Code and compliance security is a crucial aspect of the DGT platform, ensuring the integrity of the codebase and adherence to regulatory requirements. The following elements contribute to code and compliance security within DGT:

• Open Code Storage and Audit: DGT adopts an open code storage approach, making the codebase transparent and accessible for scrutiny. This allows independent security audits and reviews to validate the integrity and reliability of the code. Regular code reviews and checks contribute to identifying and addressing potential vulnerabilities or weaknesses in the platform.

• Security Testing: DGT conducts regular security checks as part of dedicated testing efforts. These security assessments aim to identify and mitigate any vulnerabilities or weaknesses in the platform. By proactively testing and assessing the security of the system, DGT can address potential risks and ensure a robust and secure environment.

• Standardized Security Libraries: DGT emphasizes the use of standardized security libraries for developing and implementing security measures. By relying on established and trusted security libraries, DGT ensures that security controls and protocols are implemented consistently and reliably, reducing the risk of introducing vulnerabilities or flaws through custom implementations.

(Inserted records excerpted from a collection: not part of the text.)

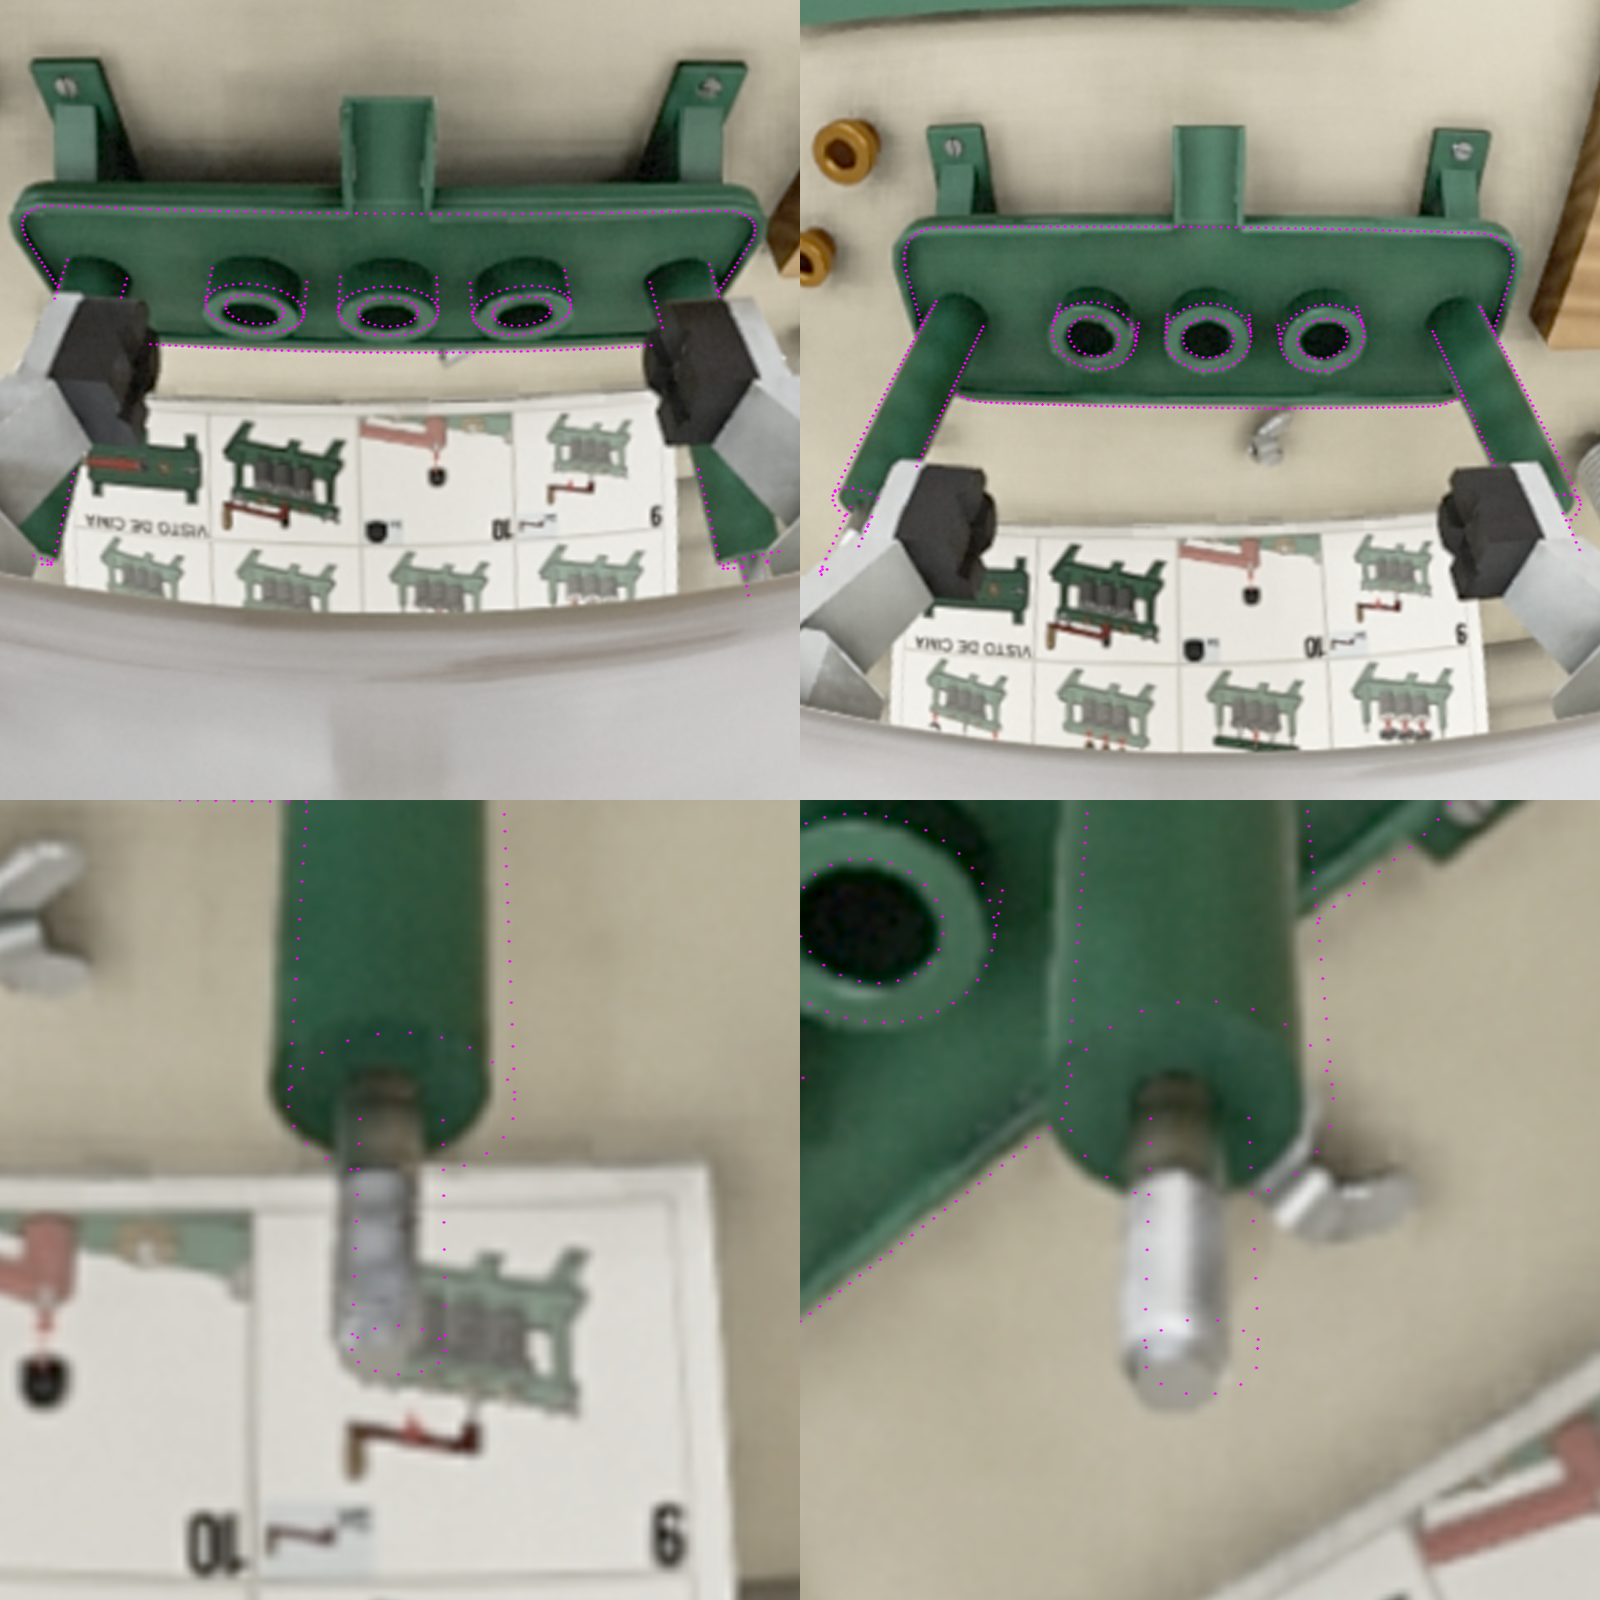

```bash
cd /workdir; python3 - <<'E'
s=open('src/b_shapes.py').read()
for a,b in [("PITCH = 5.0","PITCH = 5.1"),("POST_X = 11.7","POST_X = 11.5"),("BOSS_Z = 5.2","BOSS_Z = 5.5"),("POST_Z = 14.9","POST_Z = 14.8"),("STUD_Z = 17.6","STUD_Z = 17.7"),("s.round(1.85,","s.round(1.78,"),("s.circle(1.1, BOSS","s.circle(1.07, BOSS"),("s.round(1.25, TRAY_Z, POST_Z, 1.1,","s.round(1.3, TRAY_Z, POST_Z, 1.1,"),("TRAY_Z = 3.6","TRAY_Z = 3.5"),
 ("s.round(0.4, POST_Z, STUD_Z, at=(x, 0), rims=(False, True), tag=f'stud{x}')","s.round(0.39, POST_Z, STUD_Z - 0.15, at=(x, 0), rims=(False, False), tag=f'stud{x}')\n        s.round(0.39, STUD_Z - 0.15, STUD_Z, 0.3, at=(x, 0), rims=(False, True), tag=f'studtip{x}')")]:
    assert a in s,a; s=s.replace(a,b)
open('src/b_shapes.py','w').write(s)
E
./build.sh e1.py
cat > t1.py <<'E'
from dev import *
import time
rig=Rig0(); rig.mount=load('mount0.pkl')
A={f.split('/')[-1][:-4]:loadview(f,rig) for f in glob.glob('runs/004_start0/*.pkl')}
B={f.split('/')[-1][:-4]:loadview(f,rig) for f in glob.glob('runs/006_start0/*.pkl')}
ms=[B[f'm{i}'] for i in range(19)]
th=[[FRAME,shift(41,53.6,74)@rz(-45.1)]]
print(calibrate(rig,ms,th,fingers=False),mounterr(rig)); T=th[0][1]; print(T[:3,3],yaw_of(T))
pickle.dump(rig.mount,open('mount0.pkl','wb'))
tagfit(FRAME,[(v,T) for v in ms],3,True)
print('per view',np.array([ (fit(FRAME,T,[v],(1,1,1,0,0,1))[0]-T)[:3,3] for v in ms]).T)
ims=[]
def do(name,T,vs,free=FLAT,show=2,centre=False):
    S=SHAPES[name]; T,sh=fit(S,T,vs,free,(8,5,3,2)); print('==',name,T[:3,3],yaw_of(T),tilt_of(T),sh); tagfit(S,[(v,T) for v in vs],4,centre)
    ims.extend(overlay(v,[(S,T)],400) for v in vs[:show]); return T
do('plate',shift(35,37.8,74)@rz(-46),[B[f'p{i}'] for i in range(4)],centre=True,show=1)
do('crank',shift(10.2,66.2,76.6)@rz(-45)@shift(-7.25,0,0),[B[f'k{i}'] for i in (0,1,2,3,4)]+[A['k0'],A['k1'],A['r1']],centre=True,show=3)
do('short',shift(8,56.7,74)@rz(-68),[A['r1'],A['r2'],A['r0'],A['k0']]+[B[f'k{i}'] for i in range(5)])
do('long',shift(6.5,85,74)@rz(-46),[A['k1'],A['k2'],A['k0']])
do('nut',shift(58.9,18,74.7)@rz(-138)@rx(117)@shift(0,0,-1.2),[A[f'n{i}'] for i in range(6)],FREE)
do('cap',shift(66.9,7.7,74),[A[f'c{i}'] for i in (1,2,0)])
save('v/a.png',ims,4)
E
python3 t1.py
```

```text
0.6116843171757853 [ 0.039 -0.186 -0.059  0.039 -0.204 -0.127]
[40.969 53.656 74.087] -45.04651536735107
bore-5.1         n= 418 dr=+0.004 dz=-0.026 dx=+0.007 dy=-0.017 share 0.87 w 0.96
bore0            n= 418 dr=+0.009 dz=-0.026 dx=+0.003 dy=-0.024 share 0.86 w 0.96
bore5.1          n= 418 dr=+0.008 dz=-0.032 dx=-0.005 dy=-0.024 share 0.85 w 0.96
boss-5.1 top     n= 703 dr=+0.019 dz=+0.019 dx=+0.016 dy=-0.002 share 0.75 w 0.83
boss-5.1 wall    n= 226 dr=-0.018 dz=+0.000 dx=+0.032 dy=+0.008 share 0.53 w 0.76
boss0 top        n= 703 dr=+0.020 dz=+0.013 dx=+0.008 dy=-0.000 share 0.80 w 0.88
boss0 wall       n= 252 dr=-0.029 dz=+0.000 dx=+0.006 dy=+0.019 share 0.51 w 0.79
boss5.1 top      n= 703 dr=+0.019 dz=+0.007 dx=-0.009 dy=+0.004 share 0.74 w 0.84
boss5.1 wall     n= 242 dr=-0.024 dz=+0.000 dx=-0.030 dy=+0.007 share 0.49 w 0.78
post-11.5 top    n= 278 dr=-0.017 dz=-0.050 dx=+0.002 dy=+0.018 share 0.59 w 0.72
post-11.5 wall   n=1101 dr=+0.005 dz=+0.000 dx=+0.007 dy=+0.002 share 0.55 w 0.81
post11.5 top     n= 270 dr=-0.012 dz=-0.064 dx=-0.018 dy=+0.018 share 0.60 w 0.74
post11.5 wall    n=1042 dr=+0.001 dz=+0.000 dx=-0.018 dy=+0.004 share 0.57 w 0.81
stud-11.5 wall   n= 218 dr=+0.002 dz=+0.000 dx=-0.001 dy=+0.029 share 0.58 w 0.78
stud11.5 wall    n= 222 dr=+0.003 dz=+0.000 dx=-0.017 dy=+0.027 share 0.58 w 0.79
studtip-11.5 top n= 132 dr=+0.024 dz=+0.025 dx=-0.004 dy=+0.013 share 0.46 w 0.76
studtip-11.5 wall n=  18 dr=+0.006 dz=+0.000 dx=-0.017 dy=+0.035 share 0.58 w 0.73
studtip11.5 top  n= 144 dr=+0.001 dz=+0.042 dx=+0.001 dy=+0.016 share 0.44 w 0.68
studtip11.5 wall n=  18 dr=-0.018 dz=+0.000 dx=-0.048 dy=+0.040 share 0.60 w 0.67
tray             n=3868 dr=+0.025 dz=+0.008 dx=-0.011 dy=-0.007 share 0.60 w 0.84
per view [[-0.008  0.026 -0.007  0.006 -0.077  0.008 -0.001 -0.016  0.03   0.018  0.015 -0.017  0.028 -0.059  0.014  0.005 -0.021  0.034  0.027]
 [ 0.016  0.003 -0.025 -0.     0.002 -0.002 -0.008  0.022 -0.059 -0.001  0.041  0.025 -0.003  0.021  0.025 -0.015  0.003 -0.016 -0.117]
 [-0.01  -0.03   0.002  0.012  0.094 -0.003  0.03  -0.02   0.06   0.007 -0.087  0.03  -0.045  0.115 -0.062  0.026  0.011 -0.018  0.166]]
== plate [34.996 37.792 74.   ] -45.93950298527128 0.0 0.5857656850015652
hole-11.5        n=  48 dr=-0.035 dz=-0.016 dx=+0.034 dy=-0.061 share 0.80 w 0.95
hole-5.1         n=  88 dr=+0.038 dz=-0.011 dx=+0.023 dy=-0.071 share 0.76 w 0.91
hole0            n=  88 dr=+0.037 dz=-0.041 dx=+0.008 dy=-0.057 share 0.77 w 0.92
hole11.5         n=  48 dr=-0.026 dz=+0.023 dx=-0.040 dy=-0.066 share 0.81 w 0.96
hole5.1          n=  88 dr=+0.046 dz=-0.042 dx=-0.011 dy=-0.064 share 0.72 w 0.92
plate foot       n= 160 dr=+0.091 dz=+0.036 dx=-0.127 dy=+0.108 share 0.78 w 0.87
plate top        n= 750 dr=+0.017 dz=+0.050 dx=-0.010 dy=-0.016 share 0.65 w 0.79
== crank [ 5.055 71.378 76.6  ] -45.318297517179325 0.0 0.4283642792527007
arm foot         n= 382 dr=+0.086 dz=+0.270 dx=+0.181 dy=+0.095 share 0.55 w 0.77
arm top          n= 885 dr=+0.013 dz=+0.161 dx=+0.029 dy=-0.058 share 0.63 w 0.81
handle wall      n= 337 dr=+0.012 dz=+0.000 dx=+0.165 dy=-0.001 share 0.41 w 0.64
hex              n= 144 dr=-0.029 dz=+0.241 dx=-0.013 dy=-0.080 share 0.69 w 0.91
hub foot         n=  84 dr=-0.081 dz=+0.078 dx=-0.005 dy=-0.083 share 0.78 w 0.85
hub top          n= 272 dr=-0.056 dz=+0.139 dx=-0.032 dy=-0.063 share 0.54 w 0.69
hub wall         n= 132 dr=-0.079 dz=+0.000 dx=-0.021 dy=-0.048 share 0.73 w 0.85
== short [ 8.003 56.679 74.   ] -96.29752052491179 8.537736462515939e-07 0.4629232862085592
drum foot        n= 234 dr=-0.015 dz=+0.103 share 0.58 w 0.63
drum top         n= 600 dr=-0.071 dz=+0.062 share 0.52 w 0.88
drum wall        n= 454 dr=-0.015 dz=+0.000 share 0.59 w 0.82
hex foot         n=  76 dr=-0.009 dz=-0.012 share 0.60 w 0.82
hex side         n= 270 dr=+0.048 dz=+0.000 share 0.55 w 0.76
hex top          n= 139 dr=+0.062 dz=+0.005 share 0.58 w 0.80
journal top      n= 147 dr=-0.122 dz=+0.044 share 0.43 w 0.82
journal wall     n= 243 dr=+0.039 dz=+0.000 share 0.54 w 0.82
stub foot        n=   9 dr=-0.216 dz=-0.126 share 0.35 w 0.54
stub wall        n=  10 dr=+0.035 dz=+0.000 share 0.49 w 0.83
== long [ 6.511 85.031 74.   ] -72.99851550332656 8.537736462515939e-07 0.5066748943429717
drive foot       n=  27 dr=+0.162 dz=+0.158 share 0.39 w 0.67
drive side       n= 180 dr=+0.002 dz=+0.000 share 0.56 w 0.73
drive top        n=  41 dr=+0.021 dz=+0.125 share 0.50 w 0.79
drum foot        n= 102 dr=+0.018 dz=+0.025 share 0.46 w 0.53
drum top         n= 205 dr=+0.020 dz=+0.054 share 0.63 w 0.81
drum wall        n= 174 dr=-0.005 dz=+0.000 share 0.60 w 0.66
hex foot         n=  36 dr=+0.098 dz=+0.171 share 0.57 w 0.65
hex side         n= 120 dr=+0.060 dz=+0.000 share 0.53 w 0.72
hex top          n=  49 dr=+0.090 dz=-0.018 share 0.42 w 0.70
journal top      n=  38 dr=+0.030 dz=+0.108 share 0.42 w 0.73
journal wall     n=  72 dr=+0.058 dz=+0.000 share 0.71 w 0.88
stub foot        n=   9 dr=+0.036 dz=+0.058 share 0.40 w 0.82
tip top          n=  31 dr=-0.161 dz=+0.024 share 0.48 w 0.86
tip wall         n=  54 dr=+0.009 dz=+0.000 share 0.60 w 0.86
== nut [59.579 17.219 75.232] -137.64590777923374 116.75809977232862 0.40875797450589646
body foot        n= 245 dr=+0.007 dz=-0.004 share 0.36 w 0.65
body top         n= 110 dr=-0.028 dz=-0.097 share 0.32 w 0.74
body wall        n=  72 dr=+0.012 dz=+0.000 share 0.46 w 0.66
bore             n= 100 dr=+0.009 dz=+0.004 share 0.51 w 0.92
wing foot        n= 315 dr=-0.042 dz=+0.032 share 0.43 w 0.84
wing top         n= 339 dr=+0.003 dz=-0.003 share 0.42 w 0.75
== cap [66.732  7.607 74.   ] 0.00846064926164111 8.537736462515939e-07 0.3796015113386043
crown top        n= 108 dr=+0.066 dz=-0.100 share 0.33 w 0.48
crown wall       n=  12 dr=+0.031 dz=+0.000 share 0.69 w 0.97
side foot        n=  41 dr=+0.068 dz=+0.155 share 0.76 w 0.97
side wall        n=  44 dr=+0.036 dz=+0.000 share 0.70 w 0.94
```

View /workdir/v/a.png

• Compliance Rules and Regulations: The DGT platform allows for the establishment of rules and configurations that align with regulatory requirements. This includes setting up rules and protocols related to protected funds, asset management, transfer amounts, and other compliance-related aspects. By incorporating these rules, DGT ensures that the platform operates within the framework defined by regulators, enhancing compliance and mitigating potential risks.

• Off-chain Notary Layer for Decentralized IDs and KYC/AML: DGT incorporates an off-chain layer managed by notaries, which facilitates the maintenance of decentralized identities (IDs) and enables Know Your Customer (KYC) and Anti-Money Laundering (AML) checks. This off-chain layer ensures that sensitive identity and compliance-related data is securely managed while still complying with regulatory requirements.